But SROs never turned much profit, and over time, many of them were abandoned, destroyed or sold to developers.
Today, the Wilson is in disrepair. Citing city records, DNAinfo reported in July of last year that the building had failed dozens of building inspections since the 1990s, with four consecutive failures in 2016 and 2017. Today, you can hear the hum of the fluorescent lighting that fails to push back the gloom. In the kitchen, a plump rat sniffs the air and skitters beneath the sink. The stairwells are so dimly lit and echoey; they feel like they exist in another world. The hallways smell like nicotine and dust. Handprints smear every door.
Each man lives in a room that barely fits a cot and a dresser. The walls are made of plywood and don’t extend to the remarkably high ceilings. Instead, chicken wire spans the space between plywood wall and ceiling, making them feel like cages. The chicken wire was meant to keep tenants from tossing things into one anothers’ rooms, but the side effect was that many men hang clothes and decorations from the chicken wire, giving their rooms a claustrophobic feel. Moreover, there’s little privacy. No matter the hour, someone is coughing or vomiting or cursing loudly to himself.
Now, there’s an additional noise: the hammering and drilling of construction crews.
This building, long a home for Chicago’s forgotten men, is under new ownership. The new owner, Chicago-based developer City Pads, has given tenants a deadline of April 1 to find somewhere to go — unless, that is, a determined group of tenants wins their fight to keep the Wilson as it is.
Sherri Kranz is a small woman with a sharp gray bob, heavy eyeliner and precise lipstick. A relocation specialist with City Pads, she told me she’s relocated over 900 people during her career.

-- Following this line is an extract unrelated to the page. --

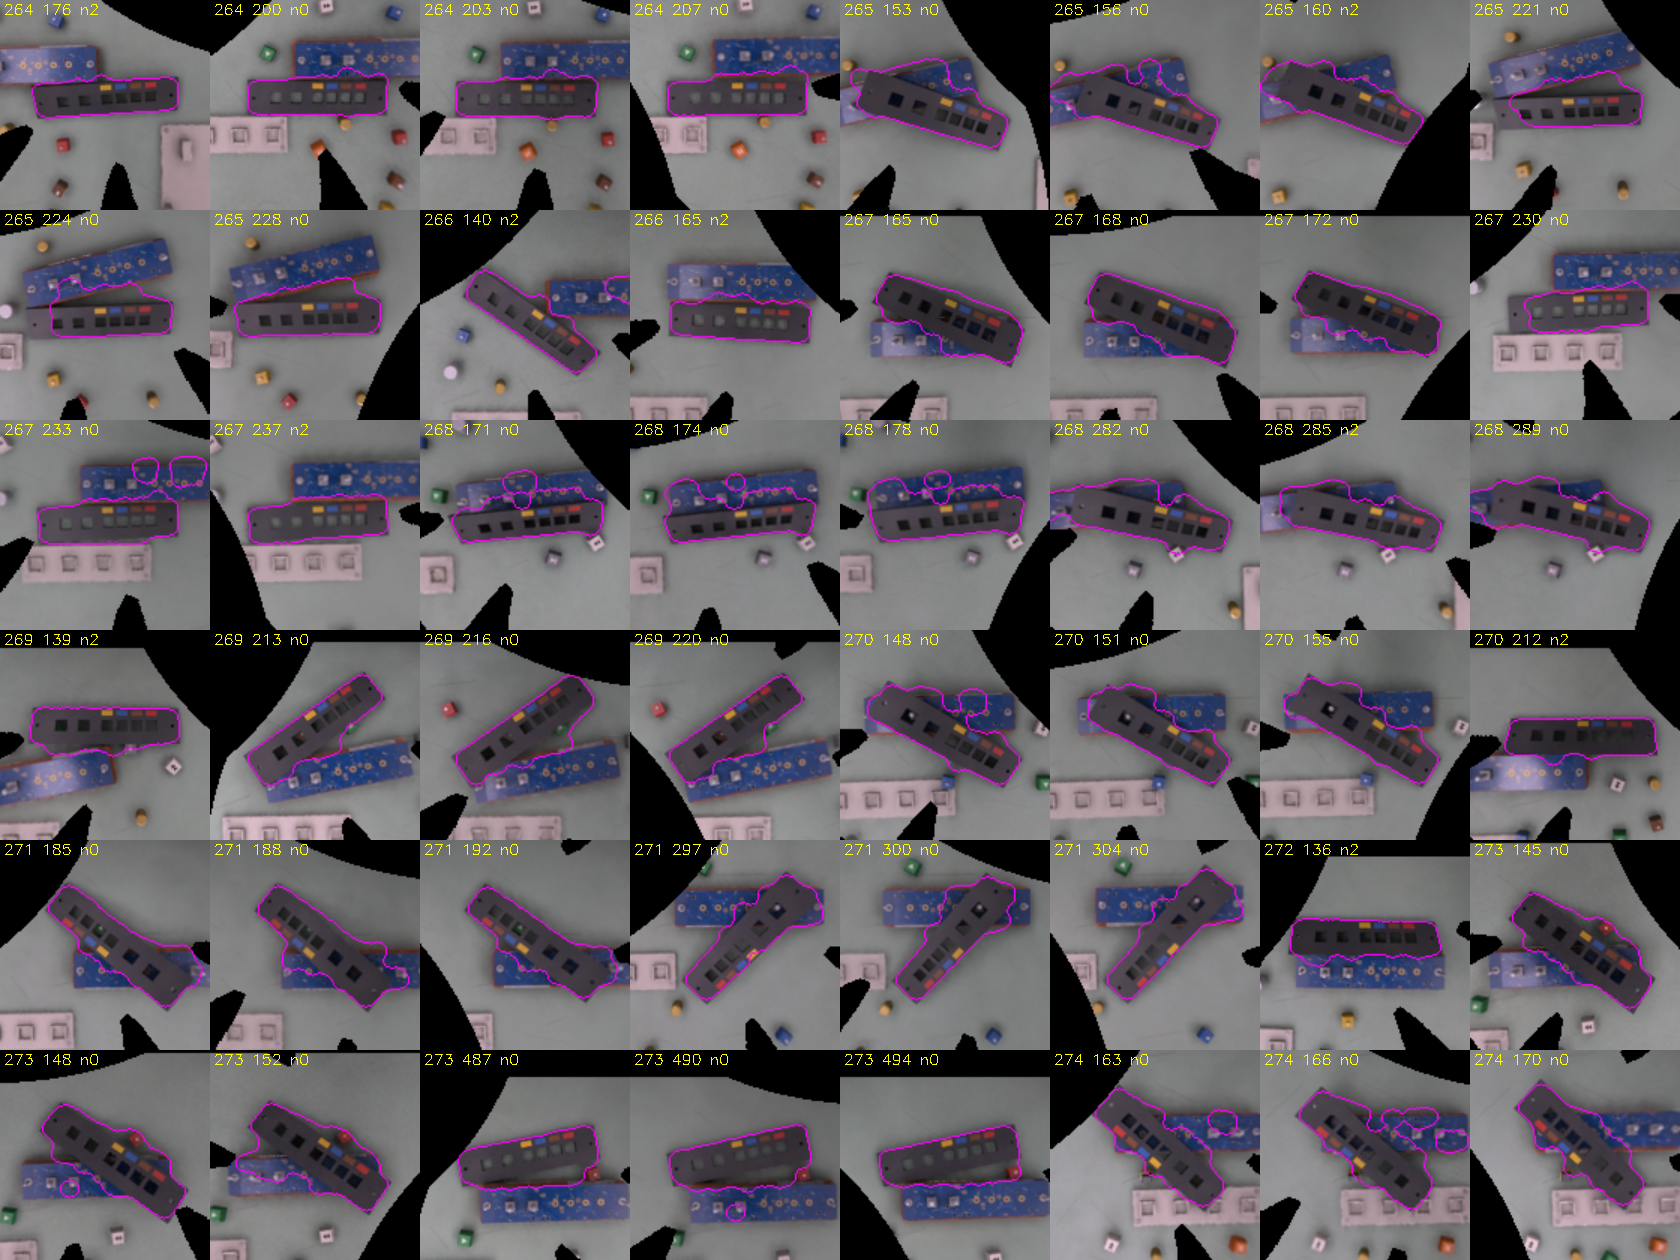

Her job is to find housing for all the remaining tenants so that her bosses can turn the Wilson into a market-rate housing development with a rooftop bar – and a few affordable units, of course. Later, City Pads would commit to making 30 percent of its units affordable, to be divvied among current tenants by a lottery system.
“The single greatest limiting factor to rehousing here,” Sherri told me in the lobby, “is not people who have limiting factors such as evictions or criminal backgrounds or low income. The single biggest limiting factor is the outside tenants’ organizing entities who actively encourage an adversarial relationship and encourage tenants not to cooperate.”
The outside organizing entity was of a tenants’ association that had been around since 2012, but was speaking out strongly against City Pads. Sherri was bewildered that the tenants were making such a fuss. “There’s never been any pressure. We present options based on their income and any limiting factors to rehousing, and their neighborhood preference. … We’re able to rehouse everyone, they just have to come and work with us.” The way Sherri saw it, Uptown was really in dire straits. It was developers like City Pads that would give the neighborhood the boost it desperately needed.
Sherri allowed me to sit in on a case management meeting with a tenant and his sister. They asked that I refer to them only by their first initials to protect their privacy.
City Pads’ rehousing office has two doors: one for City Pads staff and one for tenants and their advocates. “You can come through the staff door,” Sherri told me.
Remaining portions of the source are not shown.